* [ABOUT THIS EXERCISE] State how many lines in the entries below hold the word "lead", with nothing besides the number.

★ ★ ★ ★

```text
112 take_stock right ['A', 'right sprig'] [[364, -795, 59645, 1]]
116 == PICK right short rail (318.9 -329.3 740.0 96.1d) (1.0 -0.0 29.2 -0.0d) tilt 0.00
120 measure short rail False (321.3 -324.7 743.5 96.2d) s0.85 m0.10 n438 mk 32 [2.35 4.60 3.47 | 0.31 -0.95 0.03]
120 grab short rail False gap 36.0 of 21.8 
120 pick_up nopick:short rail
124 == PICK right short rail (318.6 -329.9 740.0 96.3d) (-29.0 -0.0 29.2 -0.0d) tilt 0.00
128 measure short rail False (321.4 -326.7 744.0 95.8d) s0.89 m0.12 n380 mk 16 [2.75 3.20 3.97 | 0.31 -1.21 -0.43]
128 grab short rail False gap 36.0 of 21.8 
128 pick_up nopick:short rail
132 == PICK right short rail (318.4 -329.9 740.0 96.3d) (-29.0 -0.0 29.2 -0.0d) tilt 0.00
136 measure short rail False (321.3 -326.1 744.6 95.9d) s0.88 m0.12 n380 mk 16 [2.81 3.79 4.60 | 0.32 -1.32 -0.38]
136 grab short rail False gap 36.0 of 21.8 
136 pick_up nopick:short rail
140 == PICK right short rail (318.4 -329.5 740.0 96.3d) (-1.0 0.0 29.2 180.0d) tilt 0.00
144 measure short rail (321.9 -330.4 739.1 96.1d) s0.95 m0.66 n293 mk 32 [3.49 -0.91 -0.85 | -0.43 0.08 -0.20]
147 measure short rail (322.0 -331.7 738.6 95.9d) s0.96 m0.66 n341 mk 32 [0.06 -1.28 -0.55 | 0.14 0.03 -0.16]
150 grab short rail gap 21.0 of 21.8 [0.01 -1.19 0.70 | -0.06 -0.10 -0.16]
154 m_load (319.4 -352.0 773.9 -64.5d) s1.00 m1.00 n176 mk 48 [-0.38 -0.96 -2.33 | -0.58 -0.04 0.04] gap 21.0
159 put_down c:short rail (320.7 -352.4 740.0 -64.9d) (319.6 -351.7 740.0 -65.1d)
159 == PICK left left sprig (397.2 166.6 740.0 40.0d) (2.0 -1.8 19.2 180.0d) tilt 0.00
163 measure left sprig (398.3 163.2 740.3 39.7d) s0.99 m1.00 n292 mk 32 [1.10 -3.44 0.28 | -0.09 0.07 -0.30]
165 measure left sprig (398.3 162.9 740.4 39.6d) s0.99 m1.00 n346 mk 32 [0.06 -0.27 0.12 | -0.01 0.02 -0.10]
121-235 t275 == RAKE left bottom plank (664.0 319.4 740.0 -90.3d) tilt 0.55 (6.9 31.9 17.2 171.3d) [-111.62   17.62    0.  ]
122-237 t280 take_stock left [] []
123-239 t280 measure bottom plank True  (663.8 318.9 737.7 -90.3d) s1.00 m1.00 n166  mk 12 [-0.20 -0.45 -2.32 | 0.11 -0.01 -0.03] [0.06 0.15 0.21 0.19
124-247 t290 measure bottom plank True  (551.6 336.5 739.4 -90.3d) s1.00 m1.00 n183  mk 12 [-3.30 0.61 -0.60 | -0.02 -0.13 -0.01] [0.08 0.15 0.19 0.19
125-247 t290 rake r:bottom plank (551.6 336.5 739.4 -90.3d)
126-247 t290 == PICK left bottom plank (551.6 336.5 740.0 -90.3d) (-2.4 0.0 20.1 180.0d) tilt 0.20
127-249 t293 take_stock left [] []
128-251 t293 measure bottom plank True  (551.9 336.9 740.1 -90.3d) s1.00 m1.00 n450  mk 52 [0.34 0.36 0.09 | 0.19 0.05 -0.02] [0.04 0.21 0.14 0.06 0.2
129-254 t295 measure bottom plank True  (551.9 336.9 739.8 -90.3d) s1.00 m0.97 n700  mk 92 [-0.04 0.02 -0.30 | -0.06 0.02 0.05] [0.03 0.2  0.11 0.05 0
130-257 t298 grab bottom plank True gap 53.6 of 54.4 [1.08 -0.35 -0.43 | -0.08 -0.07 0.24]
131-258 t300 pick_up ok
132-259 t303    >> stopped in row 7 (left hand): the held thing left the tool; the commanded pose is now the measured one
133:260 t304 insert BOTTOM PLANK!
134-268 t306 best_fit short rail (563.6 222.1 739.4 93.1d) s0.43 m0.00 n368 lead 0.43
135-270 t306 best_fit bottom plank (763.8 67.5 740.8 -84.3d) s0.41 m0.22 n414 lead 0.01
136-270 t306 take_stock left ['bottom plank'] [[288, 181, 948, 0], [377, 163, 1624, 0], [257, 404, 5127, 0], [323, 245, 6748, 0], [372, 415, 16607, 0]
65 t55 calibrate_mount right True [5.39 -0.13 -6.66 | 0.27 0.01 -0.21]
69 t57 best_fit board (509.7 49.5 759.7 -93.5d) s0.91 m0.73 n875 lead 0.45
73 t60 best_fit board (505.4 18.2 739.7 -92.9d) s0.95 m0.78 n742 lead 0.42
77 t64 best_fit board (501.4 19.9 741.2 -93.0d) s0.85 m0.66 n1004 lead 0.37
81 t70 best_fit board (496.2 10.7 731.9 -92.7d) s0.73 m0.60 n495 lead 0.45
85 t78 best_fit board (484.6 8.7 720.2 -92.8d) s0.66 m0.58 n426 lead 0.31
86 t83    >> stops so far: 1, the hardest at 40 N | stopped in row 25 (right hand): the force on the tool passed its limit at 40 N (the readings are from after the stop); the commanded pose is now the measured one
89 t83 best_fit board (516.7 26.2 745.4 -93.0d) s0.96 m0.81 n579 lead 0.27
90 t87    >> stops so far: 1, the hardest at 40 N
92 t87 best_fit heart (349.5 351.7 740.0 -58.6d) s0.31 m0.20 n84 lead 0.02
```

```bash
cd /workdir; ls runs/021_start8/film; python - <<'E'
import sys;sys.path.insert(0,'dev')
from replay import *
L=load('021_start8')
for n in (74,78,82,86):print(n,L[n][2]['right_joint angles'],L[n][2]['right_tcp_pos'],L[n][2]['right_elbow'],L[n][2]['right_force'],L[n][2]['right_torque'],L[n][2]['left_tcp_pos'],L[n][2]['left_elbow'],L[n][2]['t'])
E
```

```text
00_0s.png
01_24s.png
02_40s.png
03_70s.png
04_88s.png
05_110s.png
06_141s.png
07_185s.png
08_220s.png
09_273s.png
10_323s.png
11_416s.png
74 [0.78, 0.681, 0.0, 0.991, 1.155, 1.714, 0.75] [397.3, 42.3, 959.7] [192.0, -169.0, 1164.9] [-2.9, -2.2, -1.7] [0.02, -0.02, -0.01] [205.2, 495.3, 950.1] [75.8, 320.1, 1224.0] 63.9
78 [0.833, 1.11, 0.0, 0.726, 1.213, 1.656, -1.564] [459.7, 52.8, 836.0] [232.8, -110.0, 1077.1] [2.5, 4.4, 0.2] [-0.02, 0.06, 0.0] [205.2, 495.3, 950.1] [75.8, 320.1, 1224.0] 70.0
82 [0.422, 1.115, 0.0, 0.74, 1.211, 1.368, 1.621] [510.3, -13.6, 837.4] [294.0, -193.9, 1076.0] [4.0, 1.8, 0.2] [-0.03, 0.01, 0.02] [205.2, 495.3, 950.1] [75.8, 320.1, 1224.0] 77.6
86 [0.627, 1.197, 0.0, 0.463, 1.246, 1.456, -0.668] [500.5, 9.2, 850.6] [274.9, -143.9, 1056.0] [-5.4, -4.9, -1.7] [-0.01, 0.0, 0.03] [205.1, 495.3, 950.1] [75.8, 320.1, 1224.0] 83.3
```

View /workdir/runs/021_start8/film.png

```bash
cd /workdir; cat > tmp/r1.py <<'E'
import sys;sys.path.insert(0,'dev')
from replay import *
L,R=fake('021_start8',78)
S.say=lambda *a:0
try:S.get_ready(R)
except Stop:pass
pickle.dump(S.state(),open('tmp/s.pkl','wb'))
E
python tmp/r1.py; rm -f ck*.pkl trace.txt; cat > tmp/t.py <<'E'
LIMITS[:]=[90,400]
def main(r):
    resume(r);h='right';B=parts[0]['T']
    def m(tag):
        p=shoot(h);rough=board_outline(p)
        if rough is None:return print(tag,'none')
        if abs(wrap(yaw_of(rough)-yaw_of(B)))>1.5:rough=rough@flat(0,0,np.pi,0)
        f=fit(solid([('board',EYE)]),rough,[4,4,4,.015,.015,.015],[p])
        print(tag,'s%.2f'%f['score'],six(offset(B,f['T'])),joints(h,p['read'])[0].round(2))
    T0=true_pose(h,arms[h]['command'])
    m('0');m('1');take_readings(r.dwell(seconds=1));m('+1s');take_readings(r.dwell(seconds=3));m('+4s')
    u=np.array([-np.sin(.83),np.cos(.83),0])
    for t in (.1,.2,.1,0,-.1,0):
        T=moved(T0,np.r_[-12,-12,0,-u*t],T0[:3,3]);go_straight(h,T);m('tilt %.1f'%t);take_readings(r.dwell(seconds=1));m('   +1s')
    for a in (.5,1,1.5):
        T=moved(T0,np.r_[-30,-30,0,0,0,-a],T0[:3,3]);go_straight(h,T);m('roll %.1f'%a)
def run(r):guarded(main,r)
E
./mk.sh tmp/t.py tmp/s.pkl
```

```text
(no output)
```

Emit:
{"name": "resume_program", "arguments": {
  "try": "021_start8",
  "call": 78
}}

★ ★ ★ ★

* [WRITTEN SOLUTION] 9